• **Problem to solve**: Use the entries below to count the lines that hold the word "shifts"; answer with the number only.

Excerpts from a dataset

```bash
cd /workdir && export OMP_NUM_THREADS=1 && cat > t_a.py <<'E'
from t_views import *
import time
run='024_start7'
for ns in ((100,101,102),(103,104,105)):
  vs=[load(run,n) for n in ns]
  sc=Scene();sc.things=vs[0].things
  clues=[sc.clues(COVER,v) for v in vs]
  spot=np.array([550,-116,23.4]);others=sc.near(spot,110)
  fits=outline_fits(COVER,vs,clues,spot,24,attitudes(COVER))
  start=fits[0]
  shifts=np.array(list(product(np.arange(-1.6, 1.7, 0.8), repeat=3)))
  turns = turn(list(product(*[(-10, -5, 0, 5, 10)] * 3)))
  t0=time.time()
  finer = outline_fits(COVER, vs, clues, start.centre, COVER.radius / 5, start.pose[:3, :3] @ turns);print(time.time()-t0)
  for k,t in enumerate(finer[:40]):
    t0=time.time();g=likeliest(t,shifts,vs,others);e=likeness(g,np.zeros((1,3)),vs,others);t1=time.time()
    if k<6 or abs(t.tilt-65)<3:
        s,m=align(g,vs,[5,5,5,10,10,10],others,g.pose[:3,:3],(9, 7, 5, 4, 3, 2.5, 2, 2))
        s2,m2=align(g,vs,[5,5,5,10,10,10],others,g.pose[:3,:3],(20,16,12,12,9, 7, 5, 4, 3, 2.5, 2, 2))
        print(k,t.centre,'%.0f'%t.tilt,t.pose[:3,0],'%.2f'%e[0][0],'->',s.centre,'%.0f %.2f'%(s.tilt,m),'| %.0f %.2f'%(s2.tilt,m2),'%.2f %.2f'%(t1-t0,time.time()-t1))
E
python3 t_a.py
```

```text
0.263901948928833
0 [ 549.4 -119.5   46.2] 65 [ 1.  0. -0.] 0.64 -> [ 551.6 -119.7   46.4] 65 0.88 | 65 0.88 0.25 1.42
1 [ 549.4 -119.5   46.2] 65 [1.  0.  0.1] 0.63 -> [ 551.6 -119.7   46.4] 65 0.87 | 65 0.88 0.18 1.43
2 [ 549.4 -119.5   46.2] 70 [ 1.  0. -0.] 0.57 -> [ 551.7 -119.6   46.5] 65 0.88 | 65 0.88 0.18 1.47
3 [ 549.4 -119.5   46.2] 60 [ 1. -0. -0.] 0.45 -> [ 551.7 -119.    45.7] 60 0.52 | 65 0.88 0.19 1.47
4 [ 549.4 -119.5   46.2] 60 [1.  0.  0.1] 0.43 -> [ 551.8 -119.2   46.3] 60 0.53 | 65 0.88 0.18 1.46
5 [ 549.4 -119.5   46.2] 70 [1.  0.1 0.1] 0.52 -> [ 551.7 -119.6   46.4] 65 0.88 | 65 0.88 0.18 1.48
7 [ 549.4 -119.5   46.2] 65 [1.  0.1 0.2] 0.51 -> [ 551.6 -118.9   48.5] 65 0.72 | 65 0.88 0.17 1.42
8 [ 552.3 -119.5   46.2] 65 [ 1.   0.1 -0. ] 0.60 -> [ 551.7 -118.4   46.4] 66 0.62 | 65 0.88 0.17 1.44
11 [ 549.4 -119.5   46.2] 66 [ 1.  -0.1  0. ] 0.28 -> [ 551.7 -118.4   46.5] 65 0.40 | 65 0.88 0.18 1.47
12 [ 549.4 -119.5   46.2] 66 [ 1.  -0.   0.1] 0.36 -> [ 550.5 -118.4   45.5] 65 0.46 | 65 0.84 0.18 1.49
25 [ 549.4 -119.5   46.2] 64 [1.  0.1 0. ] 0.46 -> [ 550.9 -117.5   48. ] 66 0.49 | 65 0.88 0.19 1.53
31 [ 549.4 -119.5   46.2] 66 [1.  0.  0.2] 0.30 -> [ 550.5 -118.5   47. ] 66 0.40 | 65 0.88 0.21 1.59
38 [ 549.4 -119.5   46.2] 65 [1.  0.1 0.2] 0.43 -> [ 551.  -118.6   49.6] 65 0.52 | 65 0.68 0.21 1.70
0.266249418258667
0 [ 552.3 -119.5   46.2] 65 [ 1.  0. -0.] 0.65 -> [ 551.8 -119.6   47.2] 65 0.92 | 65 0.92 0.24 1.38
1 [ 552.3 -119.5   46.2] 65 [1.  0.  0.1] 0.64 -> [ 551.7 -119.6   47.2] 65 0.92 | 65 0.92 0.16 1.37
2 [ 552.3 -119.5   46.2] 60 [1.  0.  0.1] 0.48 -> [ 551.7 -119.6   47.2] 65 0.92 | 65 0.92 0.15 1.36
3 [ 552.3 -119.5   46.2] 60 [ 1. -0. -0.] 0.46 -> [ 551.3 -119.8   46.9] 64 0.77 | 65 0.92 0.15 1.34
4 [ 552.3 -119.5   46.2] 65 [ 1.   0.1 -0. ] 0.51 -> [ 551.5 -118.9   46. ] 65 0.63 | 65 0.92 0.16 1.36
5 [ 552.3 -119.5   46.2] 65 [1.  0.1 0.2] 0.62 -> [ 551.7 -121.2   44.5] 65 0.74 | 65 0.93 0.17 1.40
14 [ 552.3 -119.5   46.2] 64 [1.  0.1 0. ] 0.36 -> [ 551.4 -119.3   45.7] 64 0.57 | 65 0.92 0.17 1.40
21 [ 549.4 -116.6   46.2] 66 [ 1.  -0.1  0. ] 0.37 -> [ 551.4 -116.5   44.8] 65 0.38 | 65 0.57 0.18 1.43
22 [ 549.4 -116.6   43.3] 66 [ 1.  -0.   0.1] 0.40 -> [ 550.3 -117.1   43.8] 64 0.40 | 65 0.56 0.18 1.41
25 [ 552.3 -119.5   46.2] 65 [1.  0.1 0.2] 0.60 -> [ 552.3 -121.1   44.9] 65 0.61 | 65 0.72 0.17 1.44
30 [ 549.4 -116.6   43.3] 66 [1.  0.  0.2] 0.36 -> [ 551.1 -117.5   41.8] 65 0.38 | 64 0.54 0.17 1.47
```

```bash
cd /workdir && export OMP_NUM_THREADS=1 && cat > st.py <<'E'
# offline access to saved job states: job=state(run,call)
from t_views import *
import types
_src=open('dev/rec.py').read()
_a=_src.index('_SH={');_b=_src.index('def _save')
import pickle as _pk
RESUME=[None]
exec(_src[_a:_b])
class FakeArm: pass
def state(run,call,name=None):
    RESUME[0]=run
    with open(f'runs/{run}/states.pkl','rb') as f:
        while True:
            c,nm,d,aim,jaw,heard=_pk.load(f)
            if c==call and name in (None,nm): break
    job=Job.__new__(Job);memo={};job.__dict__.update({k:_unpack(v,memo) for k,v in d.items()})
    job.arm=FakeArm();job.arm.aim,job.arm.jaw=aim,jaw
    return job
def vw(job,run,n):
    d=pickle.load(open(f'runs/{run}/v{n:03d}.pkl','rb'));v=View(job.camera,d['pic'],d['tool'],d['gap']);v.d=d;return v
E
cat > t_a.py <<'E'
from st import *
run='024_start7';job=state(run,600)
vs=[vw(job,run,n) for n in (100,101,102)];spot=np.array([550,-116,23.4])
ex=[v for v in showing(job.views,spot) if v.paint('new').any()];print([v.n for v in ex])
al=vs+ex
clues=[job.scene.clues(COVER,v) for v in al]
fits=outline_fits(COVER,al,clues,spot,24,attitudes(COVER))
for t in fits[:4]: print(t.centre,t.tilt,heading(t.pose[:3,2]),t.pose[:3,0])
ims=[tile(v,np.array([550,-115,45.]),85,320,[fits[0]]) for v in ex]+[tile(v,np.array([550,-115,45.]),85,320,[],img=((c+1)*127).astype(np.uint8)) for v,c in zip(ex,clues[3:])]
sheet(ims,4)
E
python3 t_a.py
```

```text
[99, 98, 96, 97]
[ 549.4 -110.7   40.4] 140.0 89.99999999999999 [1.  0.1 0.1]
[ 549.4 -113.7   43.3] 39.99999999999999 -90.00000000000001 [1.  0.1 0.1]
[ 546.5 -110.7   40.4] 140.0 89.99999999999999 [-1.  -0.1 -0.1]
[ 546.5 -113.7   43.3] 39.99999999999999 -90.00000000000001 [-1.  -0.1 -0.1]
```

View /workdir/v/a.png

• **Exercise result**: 2